On the other hand, having spent his childhood bunking school, the handsome, but educationally unmotivated Karma finds himself working a dead-end, low wage delivery job…Since childhood, slacker Karma has harbored a love for Nimmi (Nagma). Sadly, Nimmi and her family went away to the city many years ago and Karma has neither seen nor heard from her since. In flashback we see the young Karma (Ranvijay) and Nimmi (Rittu) as best friends. While Sukhi is seeing Nimmi and her family off at the train station for their move to the big city in hopes of a better life, young Karma is off trying to scrape up enough money to buy Nimmi a going away present, a set of red bangles which she specifically had wished for. Since Sukhi, a farmer, and Nimmi’s dad Dhanwant Singh (Arun Bakshi), a tongawala, are good friends they decide to fix the marriage of the two children right then and there, thus little Nimmi leaves on a happy note. Karma, with the red bangles, arrives at the station long after the train has departed and thus is unable to gift his friend the jewelry that he worked all day long to buy. Back to "15 Years Later" we find that Karma is still pining away for Nimmi. Seeing this, Sukhi decides it is time to reconnect with Dhanwant Singh and family and he sets off for the big, bad metropolis. What Sukhi does not realize yet is that Dhanwant has become a rich, successful, and uncaring capitalist who now has no intention of allowing his daughter to marry Karma, who he considers a penniless grunt. Humiliated, Sukhi returns to the village and tries to keep the disappointing news from Karma. But Karma finds out and decides to go to the city to find out what’s what with Nimmi.

Posing as an unemployed stranger he manages to worm his way into a washerman job at Singh’s palatial home, thanks to Dhanwant’s kind wife, who has no idea that the new employee is the now grown-up little boy who had been her daughter Nimmi’s best friend. Into the scene walks Nimmi, all grown up and acting pricey. Her attitude does not deter Karma, who still loves her. Nimmi, however, now has a fiancée, a beefy tennis player named Pal (Sameep Kang). Karma refuses to accept defeat and, while still posing as a household servant, vows to learn why Nimmi has forgotten him and taken another. But when he is in danger of losing Nimmi for good, he reveals the truth about who he is during Nimmi and Pal’s engagement party.

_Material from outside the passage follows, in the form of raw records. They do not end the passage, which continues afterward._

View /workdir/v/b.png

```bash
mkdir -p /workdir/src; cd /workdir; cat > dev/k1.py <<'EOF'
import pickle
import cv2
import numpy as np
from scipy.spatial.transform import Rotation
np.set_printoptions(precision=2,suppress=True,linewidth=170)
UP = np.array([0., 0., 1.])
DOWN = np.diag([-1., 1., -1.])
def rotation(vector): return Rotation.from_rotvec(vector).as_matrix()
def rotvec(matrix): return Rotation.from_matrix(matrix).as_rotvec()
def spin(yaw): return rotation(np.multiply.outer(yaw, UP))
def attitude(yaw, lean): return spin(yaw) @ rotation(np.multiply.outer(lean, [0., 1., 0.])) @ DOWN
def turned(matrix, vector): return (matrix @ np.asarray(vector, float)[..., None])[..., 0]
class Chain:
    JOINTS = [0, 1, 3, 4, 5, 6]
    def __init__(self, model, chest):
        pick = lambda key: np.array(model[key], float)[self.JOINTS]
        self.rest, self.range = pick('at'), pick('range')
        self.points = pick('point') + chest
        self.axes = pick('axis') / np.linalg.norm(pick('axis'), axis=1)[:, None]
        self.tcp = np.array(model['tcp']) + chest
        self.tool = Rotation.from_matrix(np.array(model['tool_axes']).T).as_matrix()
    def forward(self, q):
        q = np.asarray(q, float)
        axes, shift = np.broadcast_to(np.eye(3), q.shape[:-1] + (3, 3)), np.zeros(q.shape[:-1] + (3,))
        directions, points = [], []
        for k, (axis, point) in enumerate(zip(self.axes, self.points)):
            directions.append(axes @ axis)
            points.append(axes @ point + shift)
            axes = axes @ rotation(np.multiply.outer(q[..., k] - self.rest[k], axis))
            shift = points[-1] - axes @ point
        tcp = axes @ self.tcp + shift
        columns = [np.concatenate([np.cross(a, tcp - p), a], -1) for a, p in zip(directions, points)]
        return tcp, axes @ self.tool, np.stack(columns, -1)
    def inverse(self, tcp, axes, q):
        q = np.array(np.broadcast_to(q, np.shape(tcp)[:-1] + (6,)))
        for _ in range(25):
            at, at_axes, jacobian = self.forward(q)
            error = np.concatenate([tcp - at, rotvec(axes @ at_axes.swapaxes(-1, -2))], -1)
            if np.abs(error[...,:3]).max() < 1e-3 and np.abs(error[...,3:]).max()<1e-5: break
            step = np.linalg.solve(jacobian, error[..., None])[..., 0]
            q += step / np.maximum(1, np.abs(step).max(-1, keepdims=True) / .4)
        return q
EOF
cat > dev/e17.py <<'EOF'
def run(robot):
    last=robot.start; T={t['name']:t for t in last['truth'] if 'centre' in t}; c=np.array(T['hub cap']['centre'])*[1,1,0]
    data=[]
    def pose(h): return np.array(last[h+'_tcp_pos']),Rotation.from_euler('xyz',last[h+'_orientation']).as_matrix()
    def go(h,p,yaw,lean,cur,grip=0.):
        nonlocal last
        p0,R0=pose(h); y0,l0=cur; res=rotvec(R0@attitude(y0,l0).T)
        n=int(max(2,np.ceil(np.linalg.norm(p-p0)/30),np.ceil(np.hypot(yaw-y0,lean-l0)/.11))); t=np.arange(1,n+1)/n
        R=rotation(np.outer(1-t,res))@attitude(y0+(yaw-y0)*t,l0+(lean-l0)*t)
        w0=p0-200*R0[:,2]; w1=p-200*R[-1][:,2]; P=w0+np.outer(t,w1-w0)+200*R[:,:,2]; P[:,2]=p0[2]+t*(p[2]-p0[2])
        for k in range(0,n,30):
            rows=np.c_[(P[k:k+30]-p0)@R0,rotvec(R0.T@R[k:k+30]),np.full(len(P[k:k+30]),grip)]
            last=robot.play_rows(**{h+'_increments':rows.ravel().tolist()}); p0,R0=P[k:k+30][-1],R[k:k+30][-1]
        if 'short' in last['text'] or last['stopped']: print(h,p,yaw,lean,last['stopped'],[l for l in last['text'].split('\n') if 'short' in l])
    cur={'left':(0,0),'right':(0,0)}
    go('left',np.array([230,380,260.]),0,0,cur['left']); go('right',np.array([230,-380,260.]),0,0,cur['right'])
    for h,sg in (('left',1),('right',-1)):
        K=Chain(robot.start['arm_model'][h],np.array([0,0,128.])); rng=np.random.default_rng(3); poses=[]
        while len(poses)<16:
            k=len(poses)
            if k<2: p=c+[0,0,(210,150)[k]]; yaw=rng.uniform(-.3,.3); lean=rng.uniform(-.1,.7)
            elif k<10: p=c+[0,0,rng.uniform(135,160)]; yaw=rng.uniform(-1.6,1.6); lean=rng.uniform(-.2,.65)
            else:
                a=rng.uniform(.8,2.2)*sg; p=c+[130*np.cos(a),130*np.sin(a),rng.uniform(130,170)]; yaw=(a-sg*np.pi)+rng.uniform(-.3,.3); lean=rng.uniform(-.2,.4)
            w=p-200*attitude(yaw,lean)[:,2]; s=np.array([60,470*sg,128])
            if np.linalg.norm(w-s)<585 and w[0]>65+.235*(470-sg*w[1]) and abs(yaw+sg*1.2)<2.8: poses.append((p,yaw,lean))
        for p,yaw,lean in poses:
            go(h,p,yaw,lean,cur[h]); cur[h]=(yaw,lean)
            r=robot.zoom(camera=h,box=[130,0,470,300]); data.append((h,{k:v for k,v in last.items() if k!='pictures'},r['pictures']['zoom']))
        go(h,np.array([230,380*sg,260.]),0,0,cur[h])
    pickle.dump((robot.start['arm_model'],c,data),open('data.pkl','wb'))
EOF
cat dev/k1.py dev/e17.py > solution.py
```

Will Nimmi remember Karma? And if so, would her father ever allow her to marry him? Will Pal break Karma’s instrument? And if so, how will Karma and Nimmi ever make sweet music together? Will Sukhi ever get over his insult at the hands of his former friend, Dhanwant? And will his step siblings really abandon him as Kundan had predicted? And what of Channi and Guddi? Will these two siblings develop plotlines of their own?

==Cast==

| Star: | Character: |
|---|---|
| Raj Babbar | Sukhdev Singh |
| Ritu Shivpuri | Gurjeet |
| Nagma | Nimmi Kang |
| Aryan Vaid | Karamvir Singh |
| Arun Bakshi | Dhanwant Singh Kang |
| Kulbir Badesron | mother of Nimmi |
| Deep Dhillon | Kundan Singh |
| Mighty Gill | Channi Singh |
| Gurpreet Ghuggi |  |
| Satwant Kaur | Nimmi's mother |
| Harbhajan Jabbal |  |
| Sumeep Kang | Pal Jindal |
| Donny Kapoor | Matto D. Singh |
| Jatinder Kaur |  |
| B.N. Sharma | Subedar Kapoor Singh |
| Prabhleen Sandhu | Guddi |

== Soundtrack ==
Singer Pawni Pandey made her debut with the song "Cheecho Cheech Ganeriyan".

== Reception ==
Manish Gajjar of BBC wrote that "This is a heart warming Punjabi story of relationships, love and revenge".